CAP Theorem & NoSQL Databases
The CAPtheorem is also known as Brewer’s after computer scientist Eric Brewer. It was published as the CAP principle 1999 and was presented as a conjecture by Brewer at the Symposium on principles of Distributed computing (PODC) in 2000.
What is CAP Theorem?
CAP theorem states that it’s impossible for a distributed data store to simultaneously provide more than two out of the following three,
➊ Consistency
Every read receives the most recent data written to the data store.
➋ Availability
Every request receives a responce, but no guarantee that it contains the most recent write.
➌ Partition tolerance
The system will continue to operate despite an arbitry number of messages being delayed or dropped among the network nodes.

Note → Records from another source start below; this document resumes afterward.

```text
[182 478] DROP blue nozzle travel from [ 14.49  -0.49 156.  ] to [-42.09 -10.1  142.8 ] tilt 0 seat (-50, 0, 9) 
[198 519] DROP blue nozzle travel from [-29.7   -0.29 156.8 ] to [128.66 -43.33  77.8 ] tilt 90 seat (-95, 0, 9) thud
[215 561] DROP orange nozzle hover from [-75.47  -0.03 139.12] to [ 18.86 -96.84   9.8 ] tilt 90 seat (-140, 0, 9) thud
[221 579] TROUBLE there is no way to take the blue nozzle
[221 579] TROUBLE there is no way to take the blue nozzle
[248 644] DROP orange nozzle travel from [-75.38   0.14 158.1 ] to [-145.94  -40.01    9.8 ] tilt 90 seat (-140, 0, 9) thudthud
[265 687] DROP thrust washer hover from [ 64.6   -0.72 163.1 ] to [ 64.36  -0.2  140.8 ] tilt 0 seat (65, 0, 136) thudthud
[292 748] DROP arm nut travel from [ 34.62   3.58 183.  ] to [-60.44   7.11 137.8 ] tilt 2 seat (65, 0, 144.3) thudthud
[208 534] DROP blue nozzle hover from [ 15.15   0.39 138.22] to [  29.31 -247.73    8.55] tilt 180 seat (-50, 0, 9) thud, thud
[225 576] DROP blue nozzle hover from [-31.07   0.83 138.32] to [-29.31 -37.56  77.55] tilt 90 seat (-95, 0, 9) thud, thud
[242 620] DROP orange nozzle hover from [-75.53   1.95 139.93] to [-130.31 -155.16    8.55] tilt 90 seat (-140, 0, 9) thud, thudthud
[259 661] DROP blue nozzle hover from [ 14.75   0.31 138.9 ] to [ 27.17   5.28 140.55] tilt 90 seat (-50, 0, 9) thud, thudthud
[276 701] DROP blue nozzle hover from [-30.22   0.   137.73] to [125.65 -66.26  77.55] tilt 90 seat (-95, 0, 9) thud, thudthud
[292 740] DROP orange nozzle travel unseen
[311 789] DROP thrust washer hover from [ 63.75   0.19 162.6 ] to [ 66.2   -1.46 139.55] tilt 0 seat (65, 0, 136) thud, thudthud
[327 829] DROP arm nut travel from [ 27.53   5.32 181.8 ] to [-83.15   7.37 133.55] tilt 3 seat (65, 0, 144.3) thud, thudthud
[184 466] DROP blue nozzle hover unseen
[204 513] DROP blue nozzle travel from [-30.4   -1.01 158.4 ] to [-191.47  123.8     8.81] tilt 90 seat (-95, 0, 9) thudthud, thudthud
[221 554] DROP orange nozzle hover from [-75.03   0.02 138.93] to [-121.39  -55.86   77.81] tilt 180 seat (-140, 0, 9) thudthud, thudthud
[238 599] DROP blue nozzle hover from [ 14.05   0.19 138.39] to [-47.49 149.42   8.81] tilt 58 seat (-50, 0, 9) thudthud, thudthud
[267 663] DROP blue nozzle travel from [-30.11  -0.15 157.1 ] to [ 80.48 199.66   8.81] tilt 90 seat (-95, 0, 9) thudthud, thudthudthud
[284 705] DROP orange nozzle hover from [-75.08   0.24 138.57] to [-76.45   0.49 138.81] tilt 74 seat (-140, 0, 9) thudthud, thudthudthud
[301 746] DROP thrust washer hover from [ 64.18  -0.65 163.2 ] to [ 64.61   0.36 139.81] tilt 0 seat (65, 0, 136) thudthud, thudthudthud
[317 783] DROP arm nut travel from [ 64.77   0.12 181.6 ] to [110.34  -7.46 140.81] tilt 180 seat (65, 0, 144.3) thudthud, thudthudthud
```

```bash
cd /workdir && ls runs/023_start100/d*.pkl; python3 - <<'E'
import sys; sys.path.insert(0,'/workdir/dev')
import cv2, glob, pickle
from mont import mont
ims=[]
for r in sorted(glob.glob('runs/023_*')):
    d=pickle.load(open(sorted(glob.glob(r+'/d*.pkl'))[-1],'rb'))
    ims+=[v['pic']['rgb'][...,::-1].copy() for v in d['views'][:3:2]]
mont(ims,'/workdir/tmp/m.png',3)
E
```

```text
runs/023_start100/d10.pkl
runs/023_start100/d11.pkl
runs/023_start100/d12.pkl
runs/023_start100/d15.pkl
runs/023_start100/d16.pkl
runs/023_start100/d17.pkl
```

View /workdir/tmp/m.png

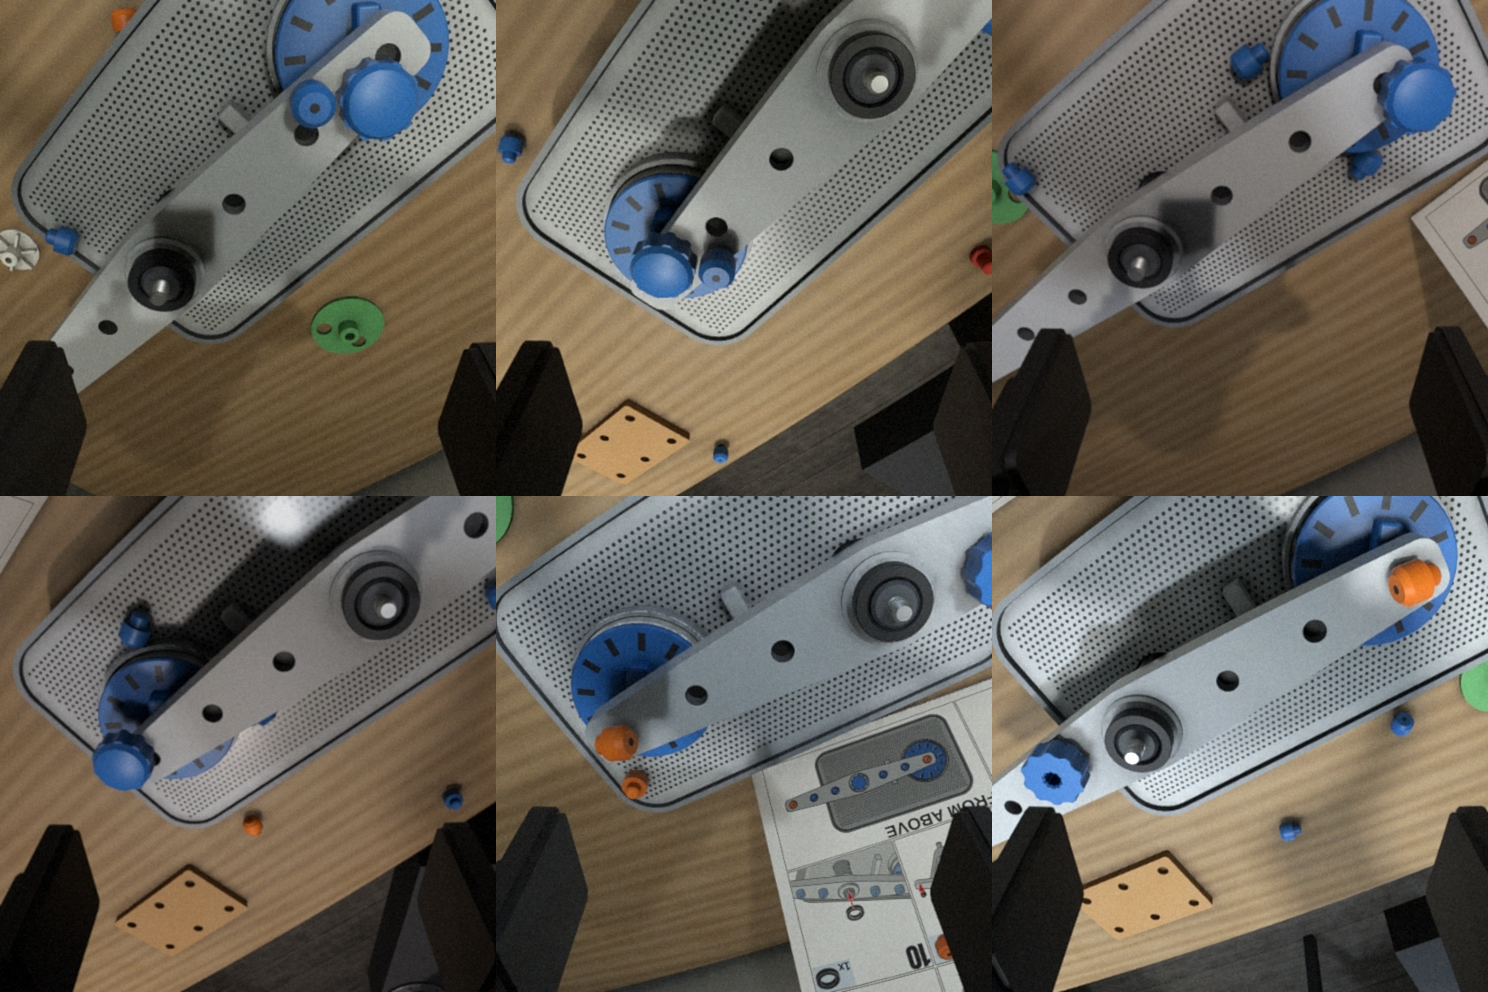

Systems are categorized under three categories by the CAP theorem.
CP (Consistency and partition tolerant)
Systems under this category are often misunderstood as consistency and partition tolerant but never available, but it is referring to a set of systems where availability is sacrificed only in the case of a network partition.
CA (Consistency and Availability)
Systems under this category are consistent and avalilable systems in the absence of any network partition. single node’s db servers are often considered as CA system as they do not need to deal with partition tolerance.
AP (Availability and partition tolerance)
Systems under this category are available and partition tolerant but cannot guarantee consistency.
What is NoSQL?
It is a non-relational DMS that doesn’t need a fixed schema and mainly centered on the concept of distributed database. It’s commonly known that NoSQL databases are databases that store data in a format other than relational tables.
Comparing to SQL databases many find modeling relationship data in NoSQL to be easier because related data doesn’t have to be split between tables.
NoSQL data models allow related data to be nested within a single data structure.
Documented Databases
examples: MongoDB, CouchDB, OrientDB, RavenDB
Graph Databases
examples: Infinite Graph, Flock DB, InfoGrid, Neo4J
Column Based
examples: BigTable, Hypertable, HBase, Cassandra
Key-value Databases
examples: DynanoDB, Redis, Scalaris, Memcached
NoSQL Databases in CAP Theorem
CA (Consistency and Availability)
examples: MongoDB, Hbase, Redis, etc
AP (Availability and partition tolerance)
examples: CouchDB, Cassandra, DynamoDB, Riak ,etc
This is a very common diagram that shows database categorization in CAP theorem, but this distribution is not entirely correct because categorizing all RDBMS under consistency is problematic as all reads and writes go to a single node/server and also there were some other conflicts raised.
The Blockchain technology sacrifices consistency for availability and partition tolerance but managed to achieve consistency through validation among the nodes over time challenging the CAP theorem.
Also, the CAP theorem is often misunderstood as one has to abandon one of the three guarantees but the real choice is between consistency and availability only when a network partition or a failure happens, at other times no trade-off has to be made.
Conclusion
In this blog post, we have analyzed the cap theorem and how NoSQL databases are categorized under them.
I hope you found this article useful!